La portada era sencilla. Su único adorno era un recuadro marcado por una línea doble, con un símbolo extraño en el medio dibujado a plumilla detrás del cual se insinuaban una mano abierta, una esfera luminosa, un reloj de arena. Debajo del extraño símbolo podía leerse Editorial Losada, S.A, Buenos Aires, y por encima, el nombre de un autor y un título de los que no había oído hablar en mi vida: Jorge Luis Borges, El Aleph.
Tomé el libro de sus manos sin mostrar demasiado entusiasmo. Lo abrí con cuidado y comencé a hojearlo. Olía a viejo. Parecía una colección de cuentos. Ninguna de las dos cosas, ni lo viejo ni los cuentos, me entusiasmaban, pero aun así, me dio, más que miedo, reparo llevarle la contraria y, al cerrarlo, sujeté el libro con decisión contra mi pecho y le di las gracias.
–¿Quieres llevarte alguno más? –me preguntó entonces.
–No, gracias. Creo que con este tengo bastante –le contesté.
–No sabes bien hasta qué punto –me advirtió. Aunque te parezca breve, es de esos libros que se pueden leer tantas veces que acaban pareciendo infinitos, y no veas si le gustaba a Borges lo infinito...
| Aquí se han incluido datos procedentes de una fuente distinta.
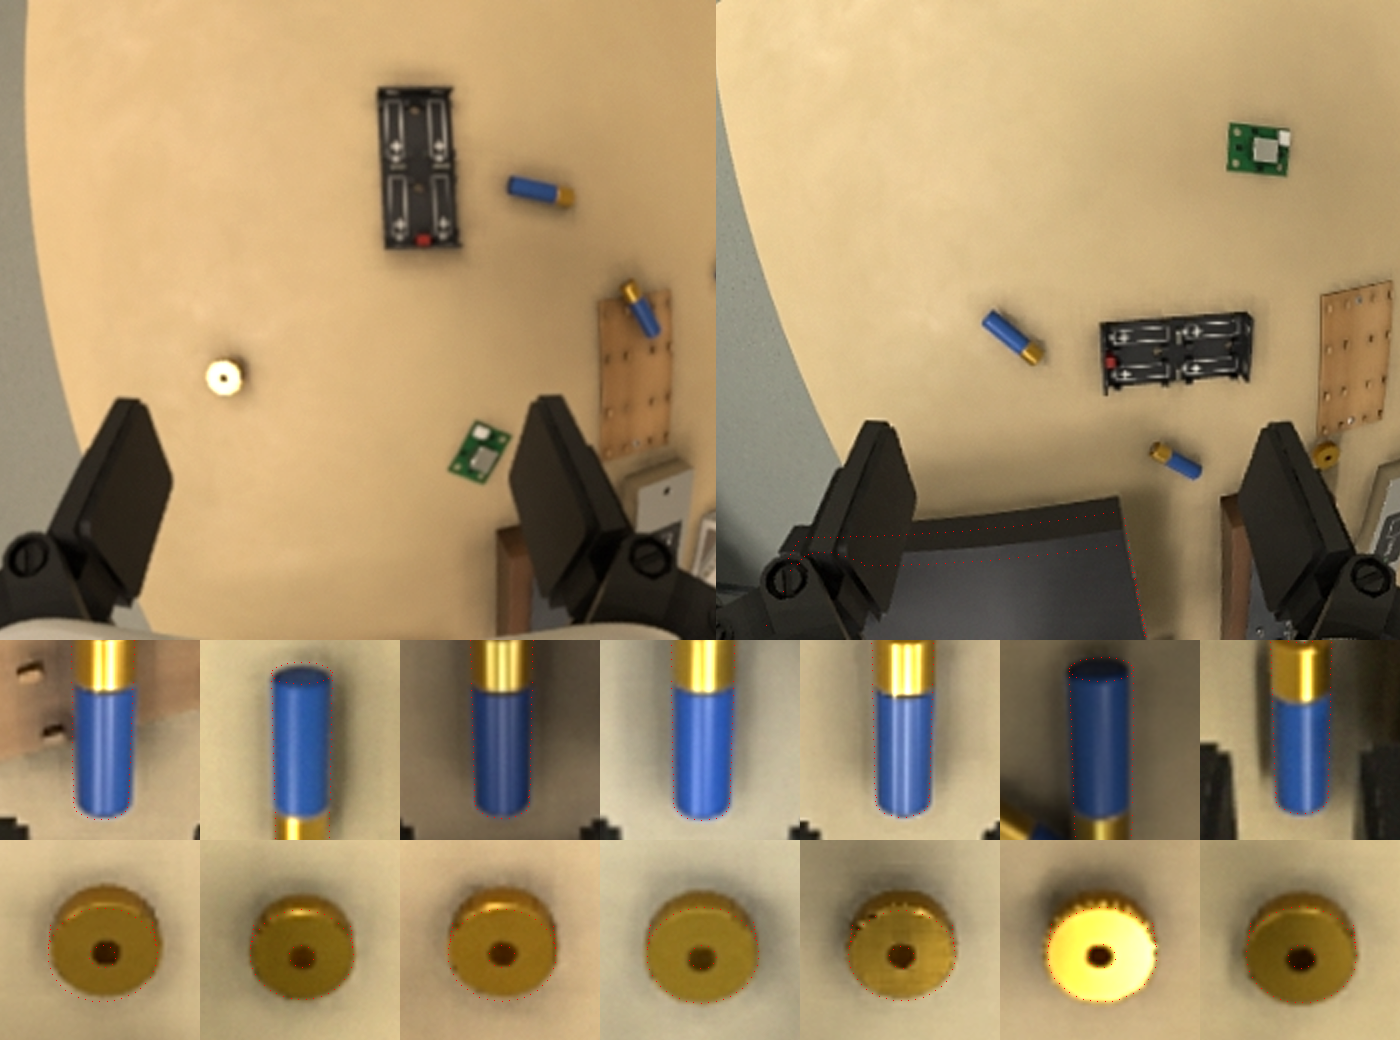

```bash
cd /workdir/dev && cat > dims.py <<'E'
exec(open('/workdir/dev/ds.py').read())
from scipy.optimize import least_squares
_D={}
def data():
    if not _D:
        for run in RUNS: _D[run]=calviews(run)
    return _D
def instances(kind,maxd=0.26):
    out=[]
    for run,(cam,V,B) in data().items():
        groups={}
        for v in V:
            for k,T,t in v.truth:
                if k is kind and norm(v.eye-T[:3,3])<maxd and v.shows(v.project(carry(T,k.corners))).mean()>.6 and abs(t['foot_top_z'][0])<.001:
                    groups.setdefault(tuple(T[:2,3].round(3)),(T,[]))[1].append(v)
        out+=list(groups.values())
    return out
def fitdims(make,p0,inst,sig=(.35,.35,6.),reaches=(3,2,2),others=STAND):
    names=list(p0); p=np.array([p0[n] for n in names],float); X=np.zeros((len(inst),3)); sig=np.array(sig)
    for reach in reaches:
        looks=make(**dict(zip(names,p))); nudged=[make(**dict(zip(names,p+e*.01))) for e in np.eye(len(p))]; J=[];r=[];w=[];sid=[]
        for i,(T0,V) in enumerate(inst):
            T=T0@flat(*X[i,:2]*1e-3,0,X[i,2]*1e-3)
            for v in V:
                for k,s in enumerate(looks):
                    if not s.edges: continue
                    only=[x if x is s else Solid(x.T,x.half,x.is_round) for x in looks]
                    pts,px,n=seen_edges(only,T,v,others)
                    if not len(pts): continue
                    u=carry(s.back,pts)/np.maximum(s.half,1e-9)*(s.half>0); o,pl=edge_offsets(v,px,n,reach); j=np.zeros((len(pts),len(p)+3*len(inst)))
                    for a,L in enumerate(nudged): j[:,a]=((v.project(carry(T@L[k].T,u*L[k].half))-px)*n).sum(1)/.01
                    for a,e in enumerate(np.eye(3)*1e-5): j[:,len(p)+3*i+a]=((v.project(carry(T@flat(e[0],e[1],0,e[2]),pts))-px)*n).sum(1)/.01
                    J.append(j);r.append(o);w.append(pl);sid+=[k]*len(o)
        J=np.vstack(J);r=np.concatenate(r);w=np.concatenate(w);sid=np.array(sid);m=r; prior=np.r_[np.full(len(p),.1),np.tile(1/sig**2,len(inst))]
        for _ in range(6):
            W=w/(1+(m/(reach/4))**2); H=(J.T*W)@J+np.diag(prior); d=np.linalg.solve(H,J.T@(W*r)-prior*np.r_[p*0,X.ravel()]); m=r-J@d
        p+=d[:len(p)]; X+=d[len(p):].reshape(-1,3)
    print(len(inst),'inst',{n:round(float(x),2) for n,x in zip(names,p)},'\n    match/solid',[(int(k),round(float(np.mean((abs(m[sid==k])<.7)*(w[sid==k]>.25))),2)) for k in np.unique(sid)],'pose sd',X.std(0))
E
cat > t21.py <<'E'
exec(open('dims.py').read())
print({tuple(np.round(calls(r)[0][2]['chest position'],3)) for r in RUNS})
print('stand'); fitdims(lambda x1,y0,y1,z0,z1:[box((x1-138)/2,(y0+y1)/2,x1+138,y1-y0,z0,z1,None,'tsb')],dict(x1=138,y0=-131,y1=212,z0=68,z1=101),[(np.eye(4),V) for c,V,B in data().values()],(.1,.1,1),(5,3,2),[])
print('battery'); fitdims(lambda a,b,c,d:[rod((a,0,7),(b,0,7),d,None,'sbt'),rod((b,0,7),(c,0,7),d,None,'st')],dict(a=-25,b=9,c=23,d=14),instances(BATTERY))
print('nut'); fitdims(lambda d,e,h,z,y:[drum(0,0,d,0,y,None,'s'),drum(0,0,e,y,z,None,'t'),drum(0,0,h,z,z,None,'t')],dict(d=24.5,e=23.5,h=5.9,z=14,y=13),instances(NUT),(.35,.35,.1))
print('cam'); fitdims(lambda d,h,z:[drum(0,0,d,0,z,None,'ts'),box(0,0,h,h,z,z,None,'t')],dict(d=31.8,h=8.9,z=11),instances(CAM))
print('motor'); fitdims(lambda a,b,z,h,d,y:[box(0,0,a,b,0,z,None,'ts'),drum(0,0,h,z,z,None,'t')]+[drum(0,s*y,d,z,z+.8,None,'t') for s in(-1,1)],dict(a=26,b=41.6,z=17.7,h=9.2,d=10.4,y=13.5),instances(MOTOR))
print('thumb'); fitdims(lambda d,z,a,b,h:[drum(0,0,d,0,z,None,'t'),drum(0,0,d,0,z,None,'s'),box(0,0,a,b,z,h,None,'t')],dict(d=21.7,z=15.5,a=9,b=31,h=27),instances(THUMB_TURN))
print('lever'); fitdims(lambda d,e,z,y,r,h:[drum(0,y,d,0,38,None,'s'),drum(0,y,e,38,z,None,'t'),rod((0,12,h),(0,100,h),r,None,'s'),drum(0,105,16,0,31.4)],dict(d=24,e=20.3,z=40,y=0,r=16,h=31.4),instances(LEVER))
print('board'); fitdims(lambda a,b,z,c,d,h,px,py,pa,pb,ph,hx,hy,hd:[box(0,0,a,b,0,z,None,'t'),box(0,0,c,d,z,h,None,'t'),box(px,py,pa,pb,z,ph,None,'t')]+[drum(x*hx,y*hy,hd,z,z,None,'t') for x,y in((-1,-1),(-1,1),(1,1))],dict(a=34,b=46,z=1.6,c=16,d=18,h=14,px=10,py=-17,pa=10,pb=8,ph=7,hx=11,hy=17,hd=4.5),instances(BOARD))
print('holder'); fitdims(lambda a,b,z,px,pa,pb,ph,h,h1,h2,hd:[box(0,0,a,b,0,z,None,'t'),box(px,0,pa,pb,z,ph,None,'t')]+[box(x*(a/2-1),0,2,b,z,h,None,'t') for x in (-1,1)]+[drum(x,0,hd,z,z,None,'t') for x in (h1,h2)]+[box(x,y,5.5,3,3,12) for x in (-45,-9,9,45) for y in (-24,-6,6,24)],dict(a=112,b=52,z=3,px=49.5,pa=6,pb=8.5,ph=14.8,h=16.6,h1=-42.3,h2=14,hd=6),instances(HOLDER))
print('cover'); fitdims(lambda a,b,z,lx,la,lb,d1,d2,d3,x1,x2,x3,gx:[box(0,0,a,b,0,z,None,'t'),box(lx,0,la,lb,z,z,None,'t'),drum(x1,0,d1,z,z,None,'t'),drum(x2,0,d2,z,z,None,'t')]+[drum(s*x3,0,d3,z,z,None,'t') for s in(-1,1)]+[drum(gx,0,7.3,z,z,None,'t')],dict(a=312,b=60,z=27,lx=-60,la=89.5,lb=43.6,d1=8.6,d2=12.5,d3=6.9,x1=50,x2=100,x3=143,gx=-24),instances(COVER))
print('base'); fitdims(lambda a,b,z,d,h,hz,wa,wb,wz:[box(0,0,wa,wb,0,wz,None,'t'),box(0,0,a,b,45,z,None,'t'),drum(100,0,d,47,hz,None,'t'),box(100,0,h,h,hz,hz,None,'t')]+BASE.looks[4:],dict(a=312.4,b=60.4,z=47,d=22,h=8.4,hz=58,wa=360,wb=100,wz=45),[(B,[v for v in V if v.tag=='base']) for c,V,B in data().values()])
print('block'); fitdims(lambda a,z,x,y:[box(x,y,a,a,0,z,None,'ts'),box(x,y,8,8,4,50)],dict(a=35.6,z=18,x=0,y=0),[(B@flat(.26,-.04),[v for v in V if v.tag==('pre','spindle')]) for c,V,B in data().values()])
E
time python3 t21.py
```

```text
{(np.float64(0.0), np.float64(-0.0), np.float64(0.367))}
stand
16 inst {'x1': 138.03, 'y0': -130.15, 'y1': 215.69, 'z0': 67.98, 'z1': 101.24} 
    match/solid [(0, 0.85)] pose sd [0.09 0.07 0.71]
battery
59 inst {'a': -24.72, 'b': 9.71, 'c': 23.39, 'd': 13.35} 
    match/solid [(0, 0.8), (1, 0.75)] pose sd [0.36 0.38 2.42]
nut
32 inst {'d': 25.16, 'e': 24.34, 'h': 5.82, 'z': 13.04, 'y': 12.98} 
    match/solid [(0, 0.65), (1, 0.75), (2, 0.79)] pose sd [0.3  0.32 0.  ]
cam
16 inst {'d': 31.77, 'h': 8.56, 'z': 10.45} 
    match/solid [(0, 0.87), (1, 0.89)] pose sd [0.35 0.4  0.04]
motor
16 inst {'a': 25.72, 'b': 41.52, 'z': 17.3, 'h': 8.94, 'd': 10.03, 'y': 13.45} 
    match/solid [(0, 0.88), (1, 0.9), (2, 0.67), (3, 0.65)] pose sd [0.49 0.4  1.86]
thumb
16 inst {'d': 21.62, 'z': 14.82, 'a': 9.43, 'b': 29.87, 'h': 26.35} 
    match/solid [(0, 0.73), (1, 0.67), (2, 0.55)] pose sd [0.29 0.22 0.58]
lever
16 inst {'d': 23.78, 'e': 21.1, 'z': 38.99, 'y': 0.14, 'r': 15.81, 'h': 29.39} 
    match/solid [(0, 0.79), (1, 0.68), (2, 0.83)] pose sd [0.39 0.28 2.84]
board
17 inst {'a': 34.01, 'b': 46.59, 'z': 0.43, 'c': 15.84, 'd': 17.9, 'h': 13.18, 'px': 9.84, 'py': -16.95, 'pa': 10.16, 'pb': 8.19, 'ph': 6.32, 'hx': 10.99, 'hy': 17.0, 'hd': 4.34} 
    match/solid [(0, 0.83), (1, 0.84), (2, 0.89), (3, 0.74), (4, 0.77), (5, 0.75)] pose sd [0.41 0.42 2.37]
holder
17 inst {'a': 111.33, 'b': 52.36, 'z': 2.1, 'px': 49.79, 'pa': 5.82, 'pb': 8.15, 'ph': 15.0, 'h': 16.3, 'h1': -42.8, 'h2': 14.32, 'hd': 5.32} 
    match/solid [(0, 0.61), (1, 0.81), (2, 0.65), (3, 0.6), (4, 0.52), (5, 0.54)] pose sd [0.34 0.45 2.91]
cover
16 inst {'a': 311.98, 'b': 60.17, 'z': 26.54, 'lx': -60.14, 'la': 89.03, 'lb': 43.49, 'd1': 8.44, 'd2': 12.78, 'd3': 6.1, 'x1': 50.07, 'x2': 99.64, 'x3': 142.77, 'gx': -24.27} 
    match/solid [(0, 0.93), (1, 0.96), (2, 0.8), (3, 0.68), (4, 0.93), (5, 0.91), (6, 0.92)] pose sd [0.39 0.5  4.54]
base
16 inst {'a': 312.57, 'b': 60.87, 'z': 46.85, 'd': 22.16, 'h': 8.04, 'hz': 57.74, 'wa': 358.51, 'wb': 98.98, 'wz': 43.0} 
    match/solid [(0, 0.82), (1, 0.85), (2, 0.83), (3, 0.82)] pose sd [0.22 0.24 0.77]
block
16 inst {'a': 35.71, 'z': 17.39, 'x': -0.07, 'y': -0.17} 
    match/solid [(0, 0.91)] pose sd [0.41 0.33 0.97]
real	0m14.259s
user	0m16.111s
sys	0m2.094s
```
Pero para entonces yo no tenía ya demasiadas ganas de conversación. Aquel raro libro de cuentos no era lo que yo iba buscando para matar el rato el fin de semana, pero no me atrevía a contradecirlo, y me sentía algo decepcionado. Quizá por eso su inagotable letanía me empezó a resultar insoportable y, tratando de cortar en seco, le pedí la hora, y, para no resultar demasiado brusco, le conté lo sucedido la noche anterior, que estaba castigado y que no me convenía regresar tarde para no enfadar de nuevo a mis padres
Entonces el tipo comenzó a doblarse, a estirarse, a realizar extraños movimientos, a jadear, a resoplar, y lo miré atónito, sin saber muy bien qué le sucedía, hasta que, por fin, logró sacar de un ajustado bolsillo del vaquero un reloj de cadena.
–El tiempo hay que cuidarlo bien, grumete: al final es lo único que tenemos –me dijo como para justificar tanta contorsión antes de abrir la tapa plateada del reloj, en cuyo interior me pareció ver la fotografía en blanco y negro de una mujer, antes de oírle decir–: Las nueve menos diez.
–¿Ya son las nueve menos diez? –exclamé sinceramente sorprendido de que hubiesen pasado ya dos horas–. Lo siento, pero me tengo que ir… ¡La que me va a caer!
–No te preocupes, muchacho. Cuando termines de leer el libro, si ya te han levantado el castigo, vuelves y charlamos un rato.
–Hasta otro día –le dije por fin, echándome a correr hacia la puerta.
–¡Corre, grumete, corre! ¡No llegues tarde! –le oí todavía gritar mientras atravesaba a toda velocidad el claustro.